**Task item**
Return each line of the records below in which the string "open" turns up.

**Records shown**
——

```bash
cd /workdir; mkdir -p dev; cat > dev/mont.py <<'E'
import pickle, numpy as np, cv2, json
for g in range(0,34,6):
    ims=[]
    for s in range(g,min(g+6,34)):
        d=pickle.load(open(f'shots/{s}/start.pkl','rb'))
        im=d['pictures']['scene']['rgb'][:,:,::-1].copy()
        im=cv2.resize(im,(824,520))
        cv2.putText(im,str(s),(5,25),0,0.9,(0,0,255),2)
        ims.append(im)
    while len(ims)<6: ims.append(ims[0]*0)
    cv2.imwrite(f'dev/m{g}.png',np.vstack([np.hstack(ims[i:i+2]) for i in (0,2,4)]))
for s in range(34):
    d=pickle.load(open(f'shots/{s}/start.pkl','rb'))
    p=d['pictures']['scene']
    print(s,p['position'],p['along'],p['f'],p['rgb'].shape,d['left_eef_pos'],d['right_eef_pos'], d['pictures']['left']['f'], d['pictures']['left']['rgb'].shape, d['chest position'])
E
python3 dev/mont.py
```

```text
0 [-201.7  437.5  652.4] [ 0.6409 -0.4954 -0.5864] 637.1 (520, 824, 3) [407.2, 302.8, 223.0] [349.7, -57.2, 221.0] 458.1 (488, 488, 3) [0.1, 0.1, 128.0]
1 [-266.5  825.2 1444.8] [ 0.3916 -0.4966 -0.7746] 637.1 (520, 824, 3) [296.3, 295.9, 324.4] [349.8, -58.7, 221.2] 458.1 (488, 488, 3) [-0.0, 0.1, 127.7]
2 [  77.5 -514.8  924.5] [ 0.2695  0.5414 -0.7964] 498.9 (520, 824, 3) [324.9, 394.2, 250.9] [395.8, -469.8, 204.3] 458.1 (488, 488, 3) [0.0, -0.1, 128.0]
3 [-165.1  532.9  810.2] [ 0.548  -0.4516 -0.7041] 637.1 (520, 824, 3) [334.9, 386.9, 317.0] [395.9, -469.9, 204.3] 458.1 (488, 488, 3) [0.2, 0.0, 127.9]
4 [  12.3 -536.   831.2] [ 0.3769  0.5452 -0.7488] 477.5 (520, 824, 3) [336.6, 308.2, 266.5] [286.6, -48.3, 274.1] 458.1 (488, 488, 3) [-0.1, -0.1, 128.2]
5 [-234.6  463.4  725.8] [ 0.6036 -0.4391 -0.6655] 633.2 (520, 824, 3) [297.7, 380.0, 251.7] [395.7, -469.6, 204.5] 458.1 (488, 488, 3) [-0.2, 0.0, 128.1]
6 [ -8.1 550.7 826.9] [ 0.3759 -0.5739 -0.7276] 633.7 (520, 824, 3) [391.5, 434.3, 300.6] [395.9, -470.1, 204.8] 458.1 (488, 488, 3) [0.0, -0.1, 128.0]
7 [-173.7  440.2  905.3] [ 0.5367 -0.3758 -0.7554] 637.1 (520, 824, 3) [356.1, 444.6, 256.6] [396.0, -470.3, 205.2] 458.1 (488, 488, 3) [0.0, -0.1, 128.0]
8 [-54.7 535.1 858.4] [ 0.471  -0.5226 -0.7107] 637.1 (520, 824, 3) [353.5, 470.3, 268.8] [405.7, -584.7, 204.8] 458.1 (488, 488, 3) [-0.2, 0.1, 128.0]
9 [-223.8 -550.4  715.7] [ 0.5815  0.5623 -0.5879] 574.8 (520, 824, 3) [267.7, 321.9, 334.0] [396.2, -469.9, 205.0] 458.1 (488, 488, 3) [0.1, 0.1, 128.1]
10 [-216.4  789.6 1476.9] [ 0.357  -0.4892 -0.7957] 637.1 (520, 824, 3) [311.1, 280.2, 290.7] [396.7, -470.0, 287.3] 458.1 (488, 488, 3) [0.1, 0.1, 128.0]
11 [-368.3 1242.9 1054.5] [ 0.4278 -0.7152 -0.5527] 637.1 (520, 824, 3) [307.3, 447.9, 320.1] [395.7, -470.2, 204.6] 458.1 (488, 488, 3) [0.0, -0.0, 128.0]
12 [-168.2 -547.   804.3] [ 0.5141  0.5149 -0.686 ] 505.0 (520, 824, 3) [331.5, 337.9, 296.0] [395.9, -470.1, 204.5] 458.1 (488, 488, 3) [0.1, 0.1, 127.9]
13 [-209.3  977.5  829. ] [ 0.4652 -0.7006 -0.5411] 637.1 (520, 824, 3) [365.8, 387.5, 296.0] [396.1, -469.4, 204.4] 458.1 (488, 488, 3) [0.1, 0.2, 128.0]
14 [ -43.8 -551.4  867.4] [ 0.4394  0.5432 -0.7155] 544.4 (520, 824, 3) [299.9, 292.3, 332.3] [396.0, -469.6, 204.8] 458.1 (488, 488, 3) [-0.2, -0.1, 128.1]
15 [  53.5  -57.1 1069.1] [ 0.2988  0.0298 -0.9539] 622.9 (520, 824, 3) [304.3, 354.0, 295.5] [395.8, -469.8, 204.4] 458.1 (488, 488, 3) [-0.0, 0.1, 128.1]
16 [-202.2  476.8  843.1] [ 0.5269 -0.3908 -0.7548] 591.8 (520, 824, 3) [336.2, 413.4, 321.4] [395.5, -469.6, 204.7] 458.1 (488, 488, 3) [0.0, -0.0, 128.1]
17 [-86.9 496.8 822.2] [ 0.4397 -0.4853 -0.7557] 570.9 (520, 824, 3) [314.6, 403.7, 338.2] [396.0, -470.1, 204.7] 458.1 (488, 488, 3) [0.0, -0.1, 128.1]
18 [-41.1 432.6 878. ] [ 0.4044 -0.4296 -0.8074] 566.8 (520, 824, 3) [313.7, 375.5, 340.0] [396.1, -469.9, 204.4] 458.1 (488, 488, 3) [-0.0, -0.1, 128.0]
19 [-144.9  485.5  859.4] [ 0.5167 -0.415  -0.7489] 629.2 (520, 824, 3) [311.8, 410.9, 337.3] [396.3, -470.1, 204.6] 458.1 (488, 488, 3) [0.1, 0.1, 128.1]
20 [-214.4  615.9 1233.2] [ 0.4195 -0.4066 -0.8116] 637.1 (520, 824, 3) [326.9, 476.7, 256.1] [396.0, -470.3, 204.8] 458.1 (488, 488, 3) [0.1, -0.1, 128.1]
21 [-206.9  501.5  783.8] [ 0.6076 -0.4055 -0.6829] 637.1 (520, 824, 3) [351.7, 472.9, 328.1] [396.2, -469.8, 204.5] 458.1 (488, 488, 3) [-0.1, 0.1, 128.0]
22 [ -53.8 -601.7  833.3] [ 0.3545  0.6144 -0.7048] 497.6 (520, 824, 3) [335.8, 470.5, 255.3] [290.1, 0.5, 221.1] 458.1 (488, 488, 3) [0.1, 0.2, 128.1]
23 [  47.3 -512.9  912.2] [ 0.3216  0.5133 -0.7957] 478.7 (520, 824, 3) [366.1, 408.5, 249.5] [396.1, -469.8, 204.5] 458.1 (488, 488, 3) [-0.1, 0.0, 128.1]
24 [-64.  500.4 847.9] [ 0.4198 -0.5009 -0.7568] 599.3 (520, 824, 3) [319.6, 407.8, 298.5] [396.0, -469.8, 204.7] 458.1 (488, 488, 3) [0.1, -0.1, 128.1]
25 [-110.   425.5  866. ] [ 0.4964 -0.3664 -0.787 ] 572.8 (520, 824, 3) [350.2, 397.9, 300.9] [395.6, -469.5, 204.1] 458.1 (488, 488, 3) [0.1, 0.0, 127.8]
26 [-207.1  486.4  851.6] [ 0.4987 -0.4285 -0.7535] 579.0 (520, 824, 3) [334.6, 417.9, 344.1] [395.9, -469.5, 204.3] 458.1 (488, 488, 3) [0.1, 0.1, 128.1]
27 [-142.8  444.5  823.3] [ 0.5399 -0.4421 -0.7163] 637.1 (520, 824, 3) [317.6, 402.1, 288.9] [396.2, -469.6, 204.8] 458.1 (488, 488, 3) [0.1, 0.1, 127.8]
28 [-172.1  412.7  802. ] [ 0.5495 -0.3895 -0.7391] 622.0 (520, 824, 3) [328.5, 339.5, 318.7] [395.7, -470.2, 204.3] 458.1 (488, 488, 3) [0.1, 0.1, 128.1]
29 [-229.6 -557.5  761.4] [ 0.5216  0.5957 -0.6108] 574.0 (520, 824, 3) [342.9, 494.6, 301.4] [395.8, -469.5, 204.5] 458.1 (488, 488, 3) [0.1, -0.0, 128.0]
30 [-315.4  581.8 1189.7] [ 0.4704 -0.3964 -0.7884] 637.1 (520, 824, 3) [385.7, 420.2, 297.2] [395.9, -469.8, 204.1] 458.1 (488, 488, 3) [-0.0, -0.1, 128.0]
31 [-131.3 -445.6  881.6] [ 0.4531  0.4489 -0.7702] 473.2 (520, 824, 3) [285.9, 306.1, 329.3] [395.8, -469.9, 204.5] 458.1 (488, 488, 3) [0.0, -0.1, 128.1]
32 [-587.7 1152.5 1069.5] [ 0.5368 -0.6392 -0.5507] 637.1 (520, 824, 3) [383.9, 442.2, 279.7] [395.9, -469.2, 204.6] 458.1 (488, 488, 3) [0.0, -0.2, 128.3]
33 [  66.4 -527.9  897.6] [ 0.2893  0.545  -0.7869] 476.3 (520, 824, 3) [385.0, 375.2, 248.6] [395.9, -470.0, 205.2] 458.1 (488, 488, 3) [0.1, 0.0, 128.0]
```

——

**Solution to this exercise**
        d=pickle.load(open(f'shots/{s}/start.pkl','rb'))
    d=pickle.load(open(f'shots/{s}/start.pkl','rb'))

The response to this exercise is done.